A GP has revealed she managed to beat coronavirus by self-medicating with paracetamol and drinking lots of chicken soup and lemonade.
Doctor Clare Gerada, former head of the Royal College of GPs, revealed that Covid-19 left her bed-ridden for days when she returned to the UK from a conference in New York.
Her symptoms included a fever, sore throat, dizziness, aches in her joints, severe headache and a persistent cough, which caused chest pains.
Clare, who is 60, said she has now recovered from the illness.
She explained, writing in GP publication Pulse, that she was "so sapped of energy" but didn't need "heroic medicines or interventions".
Clare wrote: "Despite now being on the 'other side' of youth, I have no underlying health conditions and two paracetamol three times a day and lemonade was all I needed.
"I had God's penicillin, chicken soup, which seemed to have a miraculous effect of bringing back my appetite.

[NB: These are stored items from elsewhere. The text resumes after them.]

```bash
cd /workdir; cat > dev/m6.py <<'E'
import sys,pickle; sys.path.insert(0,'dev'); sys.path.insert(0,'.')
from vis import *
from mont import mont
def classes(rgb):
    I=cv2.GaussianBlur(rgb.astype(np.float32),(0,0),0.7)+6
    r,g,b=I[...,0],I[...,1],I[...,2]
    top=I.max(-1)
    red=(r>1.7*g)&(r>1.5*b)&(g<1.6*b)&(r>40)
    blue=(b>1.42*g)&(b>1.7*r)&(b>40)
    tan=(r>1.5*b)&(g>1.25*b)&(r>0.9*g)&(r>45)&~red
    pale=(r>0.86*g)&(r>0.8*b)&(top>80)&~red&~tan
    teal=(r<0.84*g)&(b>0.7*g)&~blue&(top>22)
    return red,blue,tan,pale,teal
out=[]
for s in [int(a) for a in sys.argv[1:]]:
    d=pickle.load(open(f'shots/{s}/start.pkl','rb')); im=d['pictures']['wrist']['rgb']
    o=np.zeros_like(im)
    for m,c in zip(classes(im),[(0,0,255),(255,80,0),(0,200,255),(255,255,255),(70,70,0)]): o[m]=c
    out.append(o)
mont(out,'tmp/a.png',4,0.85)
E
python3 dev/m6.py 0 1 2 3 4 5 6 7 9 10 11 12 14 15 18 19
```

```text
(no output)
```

"My husband practised social distancing. We communicated via mobile phone and he wore the only protection he had for his face - a Chelsea football scarf."
Older people are known to be at a heightened risk in the coronavirus crisis, along with those who are pregnant and people with underlying health conditions.
Two paracetamol three times a day and lemonade was all I needed.
More than a million Brits are now being told to cocoon themselves inside their homes in the fight against the outbreak.
Addressing the media at Downing Street yesterday (Monday, March 16) afternoon, Prime Minister Boris Johnson outlined strict new guidelines from the Government calling for everyone to cease all non-essential travel and curb contact with each other.
The PM urged all Brits, around 66.4million, to stay away from pubs, nightclubs, theatres and cinemas for the forseeable future, while those able to work from home should do so.
Boris also called for the 20million people in the UK considered to be the most vulnerable, such as pregnant women, those with underlying health conditions and the over-70s, to try to stay in their homes and completely avoid crowded areas.
People living with illnesses like cancer, of whom there are an estimated 1.4million in Britain, have to completely quarantine themselves in their homes and have food and other essential supplies delivered for around 12 weeks, effectively shielding them from social contact - and potential exposure to coronavirus.